A little before the Great Conflagration, somebody made a hole in the lead coffin of Dean Colet, which lay above the ground beneath his statue. I remember my friend Mr Wylde and Ralph Greatrex, the mathematical instrument maker, decided to probe the Dean's body through the hole with a piece of iron curtain rod that happened to be near by. They found the body lay in liquor, like boiled brawn. The liquor was clear and insipid: they both tasted it. Mr Wylde said it had something of the taste of iron, but that might have been on account of the iron rod. This was a strange and rare way of conserving a corpse. Perhaps it was a pickle, as for beef. There was no ill smell. 

They had no fear of microbiological contagion in the 17th century. Infectious disease was the thought to be the result of miasma; if something didn’t smell bad they were surprisingly willing to stick in in their mouths, no matter where it came from. The medical professions saw no need to arbitrarily restrict examinations of patients to the senses of sight, hearing, touch and smell and would often take a swig of their patients urine or lick their sweat in their efforts to arrive at a diagnosis. It would have seemed natural enough to have a little taster of corpse pickle if the chance arose; how disappointing it must have been to find that it tasted ‘insipid’. The stalwart men of the 17th century were less squeamish than their descendants, that much is clear. We shall finish with Samuel Pepy’s famous account of how he spent his 36th birthday, the day he “did first kiss a queen.” Living queen’s being notoriously choosy about whom they snog Samuel had to gain his initial experience of regal labial osculation with a dead one, Queen Catherine of Valois.   The wife of Henry V and mistress of Owen Tudor had died in 1437, 232 years before Samuel, in front of his wife, fondled the upper parts of her body and gave her a playful peck on the mouth:  
Catherine of Valois' funeral effigy -
but you wouldn't be kissing a queen
Up: and to the Office, where all the morning, and then home, and put a mouthfull of victuals in my mouth; and by a hackney-coach followed my wife and the girls, who are gone by eleven o’clock, thinking to have seen a new play at the Duke of York’s house. But I do find them staying at my tailor’s, the play not being to-day, and therefore I now took them to Westminster Abbey, and there did show them all the tombs very finely, having one with us alone, there being other company this day to see the tombs, it being Shrove Tuesday; and here we did see, by particular favour, the body of Queen Katherine of Valois; and I had the upper part of her body in my hands, and I did kiss her mouth, reflecting upon it that I did kiss a Queen, and that this was my birth-day, thirty-six years old, that I did first kiss a Queen. But here this man, who seems to understand well, tells me that the saying is not true that says she was never buried, for she was buried; only, when Henry the Seventh built his chapel, it was taken up and laid in this wooden coffin; but I did there see that, in it, the body was buried in a leaden one, which remains under the body to this day.

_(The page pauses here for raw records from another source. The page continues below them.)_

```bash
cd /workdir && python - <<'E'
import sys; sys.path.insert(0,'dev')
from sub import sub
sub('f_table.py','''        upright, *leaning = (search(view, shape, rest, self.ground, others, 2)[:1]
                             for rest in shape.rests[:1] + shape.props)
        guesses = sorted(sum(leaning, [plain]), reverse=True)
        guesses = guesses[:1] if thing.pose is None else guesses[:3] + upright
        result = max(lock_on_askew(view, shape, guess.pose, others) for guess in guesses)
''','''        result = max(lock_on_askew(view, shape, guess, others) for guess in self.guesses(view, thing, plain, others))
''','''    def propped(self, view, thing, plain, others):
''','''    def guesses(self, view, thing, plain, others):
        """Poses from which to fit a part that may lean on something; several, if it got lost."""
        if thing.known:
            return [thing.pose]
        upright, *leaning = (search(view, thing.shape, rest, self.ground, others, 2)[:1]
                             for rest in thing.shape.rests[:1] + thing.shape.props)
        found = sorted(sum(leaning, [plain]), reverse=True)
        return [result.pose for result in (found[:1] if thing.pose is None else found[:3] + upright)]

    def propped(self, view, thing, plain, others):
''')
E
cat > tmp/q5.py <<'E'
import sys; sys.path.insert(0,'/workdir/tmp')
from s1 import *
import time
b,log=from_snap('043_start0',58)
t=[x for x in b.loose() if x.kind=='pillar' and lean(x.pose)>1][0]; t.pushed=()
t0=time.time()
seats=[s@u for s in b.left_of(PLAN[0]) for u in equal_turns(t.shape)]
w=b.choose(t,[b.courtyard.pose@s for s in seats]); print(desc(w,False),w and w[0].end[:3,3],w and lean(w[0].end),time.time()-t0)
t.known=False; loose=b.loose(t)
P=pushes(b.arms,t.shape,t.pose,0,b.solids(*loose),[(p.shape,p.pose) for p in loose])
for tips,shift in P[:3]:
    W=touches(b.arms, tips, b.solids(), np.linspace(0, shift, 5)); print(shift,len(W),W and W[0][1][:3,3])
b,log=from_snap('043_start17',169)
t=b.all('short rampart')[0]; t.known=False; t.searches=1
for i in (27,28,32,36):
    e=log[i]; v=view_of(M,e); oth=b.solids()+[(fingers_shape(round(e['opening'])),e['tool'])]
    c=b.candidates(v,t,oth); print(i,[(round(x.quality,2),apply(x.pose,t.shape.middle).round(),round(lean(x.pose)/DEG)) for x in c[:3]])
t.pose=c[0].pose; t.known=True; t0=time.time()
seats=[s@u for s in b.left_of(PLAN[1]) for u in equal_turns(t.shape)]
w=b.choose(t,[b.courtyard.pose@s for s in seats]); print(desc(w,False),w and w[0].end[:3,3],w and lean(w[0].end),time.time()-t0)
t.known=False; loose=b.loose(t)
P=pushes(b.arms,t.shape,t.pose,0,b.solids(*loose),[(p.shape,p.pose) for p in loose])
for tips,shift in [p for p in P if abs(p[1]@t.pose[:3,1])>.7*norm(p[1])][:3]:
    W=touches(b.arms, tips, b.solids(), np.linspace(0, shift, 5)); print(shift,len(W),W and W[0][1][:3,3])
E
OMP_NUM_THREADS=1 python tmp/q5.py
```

[1]After the Conflagration (his Monument being broken) somebody made a little hole towards the upper edge of his Coffin, which was closed like the coffin of a Pye and was full of a Liquour which conserved the body. Mr. Wyld and Ralph Greatorex tasted it and t'was of an insipid tast, something of an Ironish tast. The Coffin was of Lead, and layd in the Wall about 2 foot 1/2 above the surface of the Floore. This was a strange rare way of conserving a Corps: perhaps it was a Pickle, as for Beefe, whose Saltiness in so many years the Lead might sweeten and render insipid. The body felt, to the probe of a stick which they thrust into a chink, like boyled Brawne.”